[63] In what follows we must be understood as giving expression to the practical conclusions of those who, having been charged with the unenviable task of superintending the measures of relief, and assisting to replace society on a permanent basis after it had been unsettled by this great calamity, must be allowed to have had unusual advantages for a close examination of the subject under a variety of aspects.

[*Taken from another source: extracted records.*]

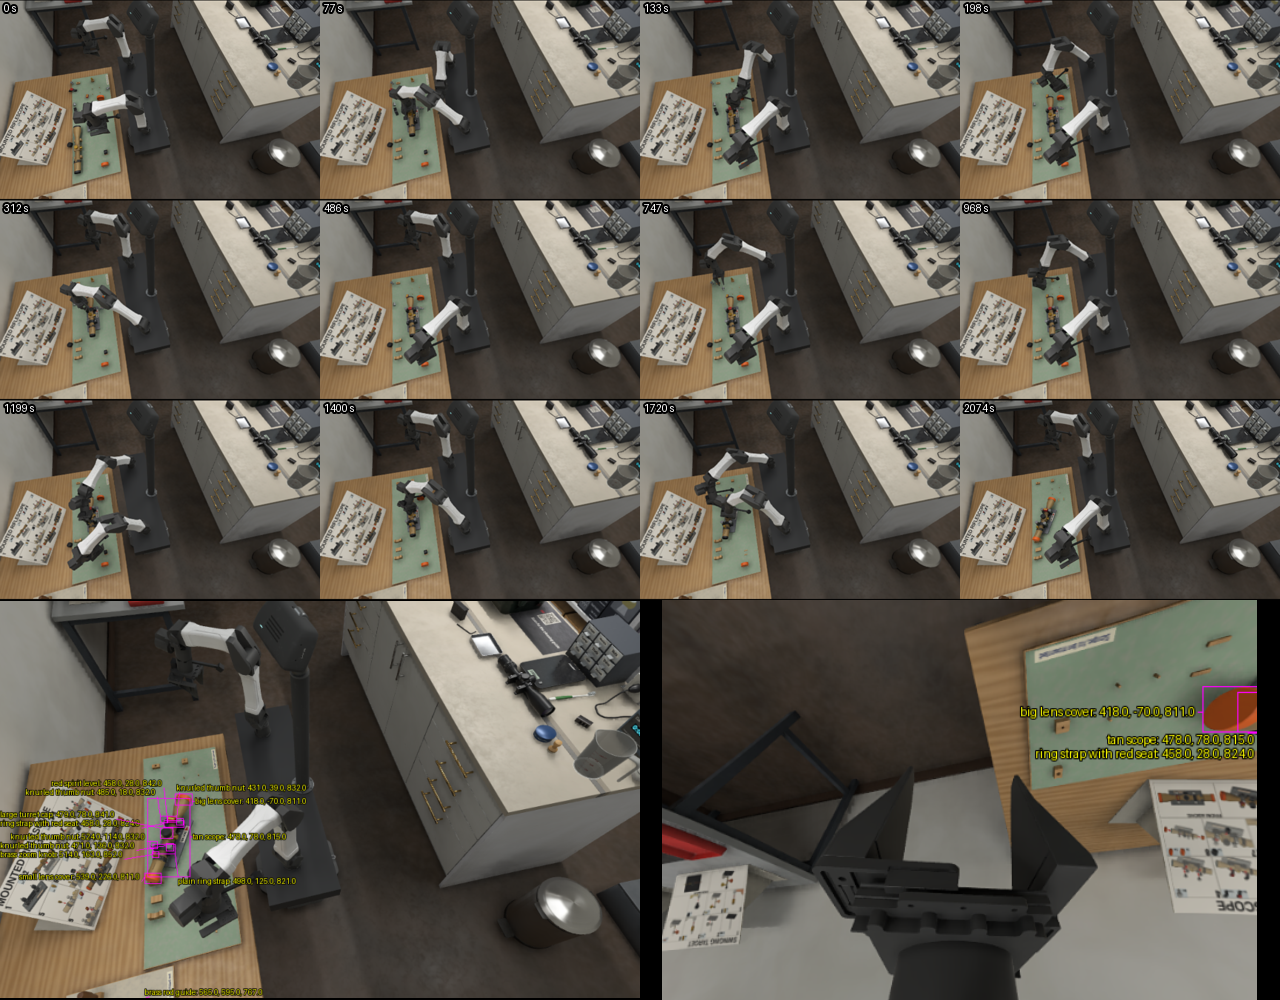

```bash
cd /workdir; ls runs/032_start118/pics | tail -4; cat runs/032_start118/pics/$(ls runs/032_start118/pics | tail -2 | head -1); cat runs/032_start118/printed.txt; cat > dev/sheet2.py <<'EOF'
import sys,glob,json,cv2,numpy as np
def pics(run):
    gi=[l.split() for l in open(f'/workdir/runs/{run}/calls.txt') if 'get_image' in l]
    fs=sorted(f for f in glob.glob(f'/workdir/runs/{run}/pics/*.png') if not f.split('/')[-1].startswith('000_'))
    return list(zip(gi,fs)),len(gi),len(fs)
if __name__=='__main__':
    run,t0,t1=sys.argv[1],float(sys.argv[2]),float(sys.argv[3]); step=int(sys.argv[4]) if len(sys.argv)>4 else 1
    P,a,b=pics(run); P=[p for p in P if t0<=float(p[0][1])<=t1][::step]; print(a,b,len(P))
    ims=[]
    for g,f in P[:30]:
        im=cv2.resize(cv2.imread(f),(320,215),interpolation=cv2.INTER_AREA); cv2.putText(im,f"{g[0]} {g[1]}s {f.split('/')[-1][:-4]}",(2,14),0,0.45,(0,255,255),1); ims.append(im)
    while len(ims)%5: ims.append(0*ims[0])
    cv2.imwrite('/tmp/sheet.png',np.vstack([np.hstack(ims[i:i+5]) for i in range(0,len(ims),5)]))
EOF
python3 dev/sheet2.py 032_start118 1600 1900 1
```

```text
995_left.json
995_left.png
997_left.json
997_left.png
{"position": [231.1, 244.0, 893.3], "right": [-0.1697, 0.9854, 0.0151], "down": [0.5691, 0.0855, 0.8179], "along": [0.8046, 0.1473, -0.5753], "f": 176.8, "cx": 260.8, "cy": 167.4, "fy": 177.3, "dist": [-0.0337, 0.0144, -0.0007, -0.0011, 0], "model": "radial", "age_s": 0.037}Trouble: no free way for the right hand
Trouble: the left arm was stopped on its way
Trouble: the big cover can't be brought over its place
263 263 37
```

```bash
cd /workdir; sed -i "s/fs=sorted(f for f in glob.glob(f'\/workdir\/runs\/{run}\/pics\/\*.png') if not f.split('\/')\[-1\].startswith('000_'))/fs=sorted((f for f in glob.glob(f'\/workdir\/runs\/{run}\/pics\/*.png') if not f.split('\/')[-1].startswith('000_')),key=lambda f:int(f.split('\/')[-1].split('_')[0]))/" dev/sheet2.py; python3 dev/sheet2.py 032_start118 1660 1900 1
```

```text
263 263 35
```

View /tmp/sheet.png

[64] The same results appeared in those parts of France, Switzerland, Germany, and Sweden, in which the subdivision of the land has been carried to the greatest extent. The following extract from a letter received in January last from Brest, contains a correct description of the manner in which that part of France was affected by the dearth: “All the petty farmers are in the greatest distress, having been obliged to sell their wheat and most of their other grain in October, to pay their rents due on Michaelmas-day. The overplus in the crop of buckwheat is not sufficient to compensate for the deficiency in their stock of potatoes, and they are now living on cabbages, carrots, and a very small proportion of buckwheat. Unless some stringent measures be adopted to prevent the progressive subdivision of land in France, the country must eventually be reduced to the present state of Ireland.” It has been justly observed, that “in agriculture, as in every other industrial process, prosperity must depend upon the application of capital to production; and equal injury is done when such application of capital is prevented, either by landlords refusing to give tenants a beneficial interest in their improvements, or by a combination of pauper occupants to prevent capitalists from obtaining possession of land.” Those who take an interest in this important subject will do well to read Mr. M‘Culloch’s excellent chapter on compulsory partition, in his recently-published work “On the Succession to Property vacant by Death.”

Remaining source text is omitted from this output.